No. I couldn’t believe that. I wouldn’t.
I forced myself to take a breath, swallowing back the sob rising in my throat. I had to keep the faith, had to cling to the hope that Scáth was still in there somewhere.
I wasn’t going to give up on him, no matter how much Ty tried to convince me otherwise. I couldn’t let Ty win.
I would find a way to bring Scáth back to me, and once I did, we would figure this out together. We’d find a way to keep Ty at bay, to lock him away where he couldn’t hurt either of us again.
My chest ached with fear, but I wasn’t giving up on Scáth. Not now. Not ever.
“Please…” I begged, my voice barely audible as it cracked with desperation. “Let me go. We can find another way. We can—”
“There is no other way ,” Ty’s voice boomed through the speaker.
The finality of his words crushed me, hollowing out the last fragile thread of hope. Silence settled between us like a suffocating weight, pressing down on my chest .

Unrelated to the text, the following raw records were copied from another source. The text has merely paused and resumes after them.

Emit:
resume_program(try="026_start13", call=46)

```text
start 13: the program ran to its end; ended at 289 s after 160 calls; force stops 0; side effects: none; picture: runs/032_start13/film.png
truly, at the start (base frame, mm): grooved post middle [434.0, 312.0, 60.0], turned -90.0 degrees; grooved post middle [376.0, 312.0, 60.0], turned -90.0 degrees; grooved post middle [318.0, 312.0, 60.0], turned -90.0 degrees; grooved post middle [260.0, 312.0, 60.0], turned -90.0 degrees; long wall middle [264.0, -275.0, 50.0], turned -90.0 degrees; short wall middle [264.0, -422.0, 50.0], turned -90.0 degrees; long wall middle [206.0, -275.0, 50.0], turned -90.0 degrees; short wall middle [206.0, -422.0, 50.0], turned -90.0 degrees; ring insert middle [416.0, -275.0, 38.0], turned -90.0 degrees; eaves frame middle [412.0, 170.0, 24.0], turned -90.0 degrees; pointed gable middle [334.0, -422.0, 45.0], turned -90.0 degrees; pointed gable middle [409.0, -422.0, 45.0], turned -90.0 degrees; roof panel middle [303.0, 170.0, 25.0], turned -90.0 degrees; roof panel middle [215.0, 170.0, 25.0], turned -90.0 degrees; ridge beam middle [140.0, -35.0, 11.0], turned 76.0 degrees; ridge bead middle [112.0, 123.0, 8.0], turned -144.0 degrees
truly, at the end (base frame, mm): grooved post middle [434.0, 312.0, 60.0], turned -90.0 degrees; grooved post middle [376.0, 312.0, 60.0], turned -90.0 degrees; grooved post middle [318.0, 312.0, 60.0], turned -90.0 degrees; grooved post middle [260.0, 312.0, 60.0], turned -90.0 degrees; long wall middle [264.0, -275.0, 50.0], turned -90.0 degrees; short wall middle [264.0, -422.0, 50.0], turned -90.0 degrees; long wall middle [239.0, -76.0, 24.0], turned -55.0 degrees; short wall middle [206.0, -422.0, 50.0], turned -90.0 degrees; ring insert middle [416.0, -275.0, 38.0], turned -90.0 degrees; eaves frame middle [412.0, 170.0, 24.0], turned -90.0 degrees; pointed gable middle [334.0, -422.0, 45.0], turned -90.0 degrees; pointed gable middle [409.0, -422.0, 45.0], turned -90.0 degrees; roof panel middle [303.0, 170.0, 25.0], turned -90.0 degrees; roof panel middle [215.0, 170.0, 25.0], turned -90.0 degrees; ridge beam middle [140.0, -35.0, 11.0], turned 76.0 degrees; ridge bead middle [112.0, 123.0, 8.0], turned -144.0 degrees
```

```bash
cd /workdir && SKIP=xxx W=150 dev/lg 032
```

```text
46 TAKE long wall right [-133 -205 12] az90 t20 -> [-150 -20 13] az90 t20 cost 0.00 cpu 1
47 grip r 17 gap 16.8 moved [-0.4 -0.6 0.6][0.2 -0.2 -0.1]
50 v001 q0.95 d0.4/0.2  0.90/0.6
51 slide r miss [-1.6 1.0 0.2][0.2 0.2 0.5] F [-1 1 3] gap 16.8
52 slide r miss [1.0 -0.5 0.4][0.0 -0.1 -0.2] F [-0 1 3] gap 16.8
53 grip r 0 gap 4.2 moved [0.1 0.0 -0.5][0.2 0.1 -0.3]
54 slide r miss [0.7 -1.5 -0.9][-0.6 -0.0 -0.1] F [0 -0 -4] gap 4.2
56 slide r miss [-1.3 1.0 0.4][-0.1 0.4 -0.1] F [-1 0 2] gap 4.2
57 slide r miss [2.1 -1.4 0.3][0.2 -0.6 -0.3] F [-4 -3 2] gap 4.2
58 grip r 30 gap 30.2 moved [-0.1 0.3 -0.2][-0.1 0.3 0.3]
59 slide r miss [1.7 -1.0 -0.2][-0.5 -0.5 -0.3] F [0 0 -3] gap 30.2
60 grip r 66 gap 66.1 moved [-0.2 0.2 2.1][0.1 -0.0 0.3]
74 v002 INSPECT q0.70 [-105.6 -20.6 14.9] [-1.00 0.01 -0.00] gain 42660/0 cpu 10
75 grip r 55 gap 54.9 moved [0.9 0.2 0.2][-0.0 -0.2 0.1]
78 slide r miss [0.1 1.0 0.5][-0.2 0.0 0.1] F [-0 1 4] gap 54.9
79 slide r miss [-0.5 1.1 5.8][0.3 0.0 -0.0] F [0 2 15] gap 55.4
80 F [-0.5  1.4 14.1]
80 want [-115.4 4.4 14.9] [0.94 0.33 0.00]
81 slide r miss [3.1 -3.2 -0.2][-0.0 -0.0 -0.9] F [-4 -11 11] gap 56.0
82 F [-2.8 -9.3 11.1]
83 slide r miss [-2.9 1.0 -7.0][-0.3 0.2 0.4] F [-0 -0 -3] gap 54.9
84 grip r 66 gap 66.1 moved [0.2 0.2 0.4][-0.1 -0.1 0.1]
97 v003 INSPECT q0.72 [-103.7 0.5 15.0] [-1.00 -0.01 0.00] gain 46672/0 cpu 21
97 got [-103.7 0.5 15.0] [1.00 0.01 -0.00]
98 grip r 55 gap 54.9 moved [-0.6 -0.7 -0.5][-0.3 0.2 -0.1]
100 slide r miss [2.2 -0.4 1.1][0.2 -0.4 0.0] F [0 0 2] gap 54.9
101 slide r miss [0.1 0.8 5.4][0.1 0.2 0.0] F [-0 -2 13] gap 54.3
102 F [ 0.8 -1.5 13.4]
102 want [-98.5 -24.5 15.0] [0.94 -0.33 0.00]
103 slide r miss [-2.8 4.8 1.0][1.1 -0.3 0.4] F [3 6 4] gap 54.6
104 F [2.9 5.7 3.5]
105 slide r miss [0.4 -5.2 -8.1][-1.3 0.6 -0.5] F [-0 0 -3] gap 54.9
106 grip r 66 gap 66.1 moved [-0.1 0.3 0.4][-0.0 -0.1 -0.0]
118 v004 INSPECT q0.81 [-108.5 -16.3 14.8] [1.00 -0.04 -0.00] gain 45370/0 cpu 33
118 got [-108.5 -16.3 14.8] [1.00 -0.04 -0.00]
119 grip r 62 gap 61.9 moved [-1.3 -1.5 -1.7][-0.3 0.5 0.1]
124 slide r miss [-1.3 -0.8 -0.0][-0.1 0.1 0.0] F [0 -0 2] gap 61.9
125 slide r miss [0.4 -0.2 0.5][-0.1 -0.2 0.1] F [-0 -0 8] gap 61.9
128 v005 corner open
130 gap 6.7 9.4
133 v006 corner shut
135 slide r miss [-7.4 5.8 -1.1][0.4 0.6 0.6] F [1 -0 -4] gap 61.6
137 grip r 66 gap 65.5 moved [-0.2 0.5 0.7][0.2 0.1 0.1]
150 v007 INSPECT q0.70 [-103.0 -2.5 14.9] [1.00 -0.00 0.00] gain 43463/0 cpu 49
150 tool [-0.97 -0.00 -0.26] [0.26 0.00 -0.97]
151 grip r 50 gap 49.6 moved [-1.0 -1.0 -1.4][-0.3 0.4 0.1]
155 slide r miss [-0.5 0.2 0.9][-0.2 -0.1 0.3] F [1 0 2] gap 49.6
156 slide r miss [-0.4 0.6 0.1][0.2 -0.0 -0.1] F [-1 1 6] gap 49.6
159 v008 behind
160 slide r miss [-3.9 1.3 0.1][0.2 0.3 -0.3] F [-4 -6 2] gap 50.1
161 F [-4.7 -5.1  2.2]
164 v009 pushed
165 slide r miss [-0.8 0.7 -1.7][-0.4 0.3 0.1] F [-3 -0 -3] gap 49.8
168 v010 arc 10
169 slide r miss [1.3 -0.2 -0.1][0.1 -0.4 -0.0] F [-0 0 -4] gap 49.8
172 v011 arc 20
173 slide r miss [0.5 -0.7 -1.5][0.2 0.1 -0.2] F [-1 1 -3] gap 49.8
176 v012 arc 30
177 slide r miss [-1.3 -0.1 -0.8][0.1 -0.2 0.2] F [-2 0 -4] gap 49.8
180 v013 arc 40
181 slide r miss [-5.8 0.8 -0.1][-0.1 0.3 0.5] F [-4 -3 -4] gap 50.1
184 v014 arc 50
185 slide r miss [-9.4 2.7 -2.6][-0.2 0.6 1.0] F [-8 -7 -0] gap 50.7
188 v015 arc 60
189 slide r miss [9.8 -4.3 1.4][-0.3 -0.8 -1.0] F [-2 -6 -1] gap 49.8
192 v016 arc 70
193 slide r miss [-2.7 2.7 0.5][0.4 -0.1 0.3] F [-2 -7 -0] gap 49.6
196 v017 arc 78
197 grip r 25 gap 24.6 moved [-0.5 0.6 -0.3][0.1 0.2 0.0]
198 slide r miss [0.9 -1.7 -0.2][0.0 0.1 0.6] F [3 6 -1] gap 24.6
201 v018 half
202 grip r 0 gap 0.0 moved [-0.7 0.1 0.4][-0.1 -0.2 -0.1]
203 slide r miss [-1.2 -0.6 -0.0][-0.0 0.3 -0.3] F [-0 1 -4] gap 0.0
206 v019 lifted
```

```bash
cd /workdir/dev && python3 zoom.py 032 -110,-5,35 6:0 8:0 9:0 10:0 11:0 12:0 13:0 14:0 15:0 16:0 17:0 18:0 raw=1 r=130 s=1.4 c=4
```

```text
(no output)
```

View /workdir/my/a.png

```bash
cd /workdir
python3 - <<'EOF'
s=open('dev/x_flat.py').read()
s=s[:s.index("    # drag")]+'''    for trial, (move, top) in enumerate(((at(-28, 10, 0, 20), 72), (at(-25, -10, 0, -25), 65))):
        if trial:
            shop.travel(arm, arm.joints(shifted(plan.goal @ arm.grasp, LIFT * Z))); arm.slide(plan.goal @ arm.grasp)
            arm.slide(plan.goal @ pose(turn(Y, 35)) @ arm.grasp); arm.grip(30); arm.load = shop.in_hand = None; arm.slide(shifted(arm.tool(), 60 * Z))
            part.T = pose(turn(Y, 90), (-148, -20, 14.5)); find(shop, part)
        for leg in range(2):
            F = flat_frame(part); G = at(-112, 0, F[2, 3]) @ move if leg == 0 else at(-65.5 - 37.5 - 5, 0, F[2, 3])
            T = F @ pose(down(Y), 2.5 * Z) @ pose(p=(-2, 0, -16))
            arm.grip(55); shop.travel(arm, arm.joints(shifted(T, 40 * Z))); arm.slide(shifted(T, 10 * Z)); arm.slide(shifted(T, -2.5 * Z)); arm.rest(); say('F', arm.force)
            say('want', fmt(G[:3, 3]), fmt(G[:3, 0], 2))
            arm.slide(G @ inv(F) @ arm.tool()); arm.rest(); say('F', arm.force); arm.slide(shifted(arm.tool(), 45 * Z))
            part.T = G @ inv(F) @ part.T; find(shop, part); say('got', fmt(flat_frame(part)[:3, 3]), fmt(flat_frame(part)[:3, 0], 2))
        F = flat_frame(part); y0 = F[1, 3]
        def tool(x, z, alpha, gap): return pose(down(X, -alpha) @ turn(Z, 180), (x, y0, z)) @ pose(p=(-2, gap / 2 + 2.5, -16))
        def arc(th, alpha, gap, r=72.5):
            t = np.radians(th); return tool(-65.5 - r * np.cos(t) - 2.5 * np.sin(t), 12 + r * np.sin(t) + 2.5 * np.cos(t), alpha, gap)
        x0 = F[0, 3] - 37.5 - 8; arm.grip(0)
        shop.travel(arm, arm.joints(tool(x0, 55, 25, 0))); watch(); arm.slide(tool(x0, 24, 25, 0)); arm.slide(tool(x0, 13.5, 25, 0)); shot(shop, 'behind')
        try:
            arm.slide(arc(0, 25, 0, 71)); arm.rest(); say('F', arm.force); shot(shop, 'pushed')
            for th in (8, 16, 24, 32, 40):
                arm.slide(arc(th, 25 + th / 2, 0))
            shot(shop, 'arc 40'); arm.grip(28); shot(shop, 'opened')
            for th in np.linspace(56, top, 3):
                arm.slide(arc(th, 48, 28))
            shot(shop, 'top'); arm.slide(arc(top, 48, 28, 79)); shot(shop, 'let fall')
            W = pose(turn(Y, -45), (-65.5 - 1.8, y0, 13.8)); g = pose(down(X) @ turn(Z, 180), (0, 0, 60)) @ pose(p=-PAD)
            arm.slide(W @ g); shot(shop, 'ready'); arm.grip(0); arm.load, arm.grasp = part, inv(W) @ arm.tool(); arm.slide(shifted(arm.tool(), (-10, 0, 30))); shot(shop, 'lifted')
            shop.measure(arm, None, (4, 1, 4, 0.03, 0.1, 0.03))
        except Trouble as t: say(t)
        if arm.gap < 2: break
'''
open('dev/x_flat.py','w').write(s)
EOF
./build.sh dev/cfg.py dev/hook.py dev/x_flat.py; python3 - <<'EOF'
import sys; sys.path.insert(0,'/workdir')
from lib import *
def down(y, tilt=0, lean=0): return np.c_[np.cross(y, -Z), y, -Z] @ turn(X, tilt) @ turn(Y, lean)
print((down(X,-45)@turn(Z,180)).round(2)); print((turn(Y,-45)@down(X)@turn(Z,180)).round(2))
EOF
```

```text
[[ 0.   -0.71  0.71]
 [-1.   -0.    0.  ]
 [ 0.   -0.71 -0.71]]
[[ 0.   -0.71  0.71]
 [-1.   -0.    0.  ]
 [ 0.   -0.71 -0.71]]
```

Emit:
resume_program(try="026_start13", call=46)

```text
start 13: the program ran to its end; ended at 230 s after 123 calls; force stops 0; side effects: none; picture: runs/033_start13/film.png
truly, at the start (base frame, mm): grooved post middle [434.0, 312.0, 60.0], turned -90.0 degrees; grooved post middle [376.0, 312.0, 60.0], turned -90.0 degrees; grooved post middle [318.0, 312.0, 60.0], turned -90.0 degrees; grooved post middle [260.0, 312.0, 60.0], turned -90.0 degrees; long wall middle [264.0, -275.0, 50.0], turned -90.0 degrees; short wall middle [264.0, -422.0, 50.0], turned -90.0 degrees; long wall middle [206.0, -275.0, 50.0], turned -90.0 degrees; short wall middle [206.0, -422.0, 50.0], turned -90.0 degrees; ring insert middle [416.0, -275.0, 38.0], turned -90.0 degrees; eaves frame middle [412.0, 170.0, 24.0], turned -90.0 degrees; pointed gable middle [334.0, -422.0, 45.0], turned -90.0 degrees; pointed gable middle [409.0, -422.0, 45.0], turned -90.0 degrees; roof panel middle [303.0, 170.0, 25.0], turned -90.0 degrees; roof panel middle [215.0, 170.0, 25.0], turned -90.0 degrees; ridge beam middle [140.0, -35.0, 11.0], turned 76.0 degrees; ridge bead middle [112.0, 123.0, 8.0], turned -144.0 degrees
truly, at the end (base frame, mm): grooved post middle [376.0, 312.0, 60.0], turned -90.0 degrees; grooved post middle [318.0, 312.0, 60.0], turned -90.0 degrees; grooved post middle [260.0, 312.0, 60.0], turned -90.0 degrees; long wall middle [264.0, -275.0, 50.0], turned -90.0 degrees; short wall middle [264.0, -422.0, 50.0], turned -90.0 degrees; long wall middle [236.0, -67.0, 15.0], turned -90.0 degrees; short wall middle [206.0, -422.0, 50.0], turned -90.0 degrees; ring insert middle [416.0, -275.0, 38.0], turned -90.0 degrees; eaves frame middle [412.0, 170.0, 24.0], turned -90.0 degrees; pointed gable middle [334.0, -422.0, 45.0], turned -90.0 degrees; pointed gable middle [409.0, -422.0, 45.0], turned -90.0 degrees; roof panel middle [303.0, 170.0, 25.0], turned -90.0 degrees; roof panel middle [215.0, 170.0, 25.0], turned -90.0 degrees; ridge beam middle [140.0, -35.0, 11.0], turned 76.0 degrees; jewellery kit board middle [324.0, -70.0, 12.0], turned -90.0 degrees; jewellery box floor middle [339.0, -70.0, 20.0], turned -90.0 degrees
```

I leaned my forehead against the glass, the cool surface offering no comfort as my breath fogged up the glass, blurring my reflection. I wasn’t sure I could take any more.
Ty sighed through the speaker, a soft exhale that rippled through the room. It was the closest thing to regret I’d ever heard from him.
“Perhaps I have been… too hard on you,” he said, his voice softened, just enough to make me pause. “Perhaps you need a carrot, not just the stick.”
A flicker of hope ignited inside me, fragile and fleeting, but it was enough to make my heart skip.
I pressed my palms harder against the glass, straining toward him. Maybe this was it—the small crack in his armor, the chance to reach the man I once knew.
“Yes?” The word tumbled out of me, hope making my throat tight.
“With every therapy session, more and more of the house will be open to you.”
My pulse quickened. Freedom. It sounded like freedom, even if it was wrapped in chains.
I pushed harder against the glass, as if I could somehow force myself through it, force myself closer to him.
“And when I’m done with therapy?” I dared to ask, my voice no louder than a breath.
There was another pause, the kind that gnawed at the edges of my sanity.
Then his voice came through the speaker, colder this time, sharper. “When you’re done… then, and only then, will we leave this place.”
The air seemed to rush from my lungs as my chest tightened, and the tiny flame of hope I’d nurtured withered .
I felt the floor beneath me fall away, as if I were sinking into the darkness of this house all over again.
Leave this place… The words tasted like poison. Because I had to go through hell first. The therapy. The memories. The red couch.
Panic crawled up my throat. Already I could feel the cursed velvet beneath my fingertips, could already smell the drug seeping into my skin, my mind, making me lose control.
My stomach twisted as the thought of those buried memories surfacing made my blood run cold.
How could I face that room again? How could I face the things I wasn’t ready to remember?
But I had no choice. Ty was making sure of that, bending me until I would break.
I forced myself to breathe, to pull air into my lungs even though everything inside me screamed to run, to fight, to get away.
Maybe, just maybe, if I agreed to this, if I went through the therapy, Scáth would come back to the surface. Maybe it would awaken him, bring him back to me. I had to believe that.
I bit down on the wave of nausea and nodded, barely managing to choke out the words.
“Okay.” It was a whisper of defeat. “I’ll go back to therapy.”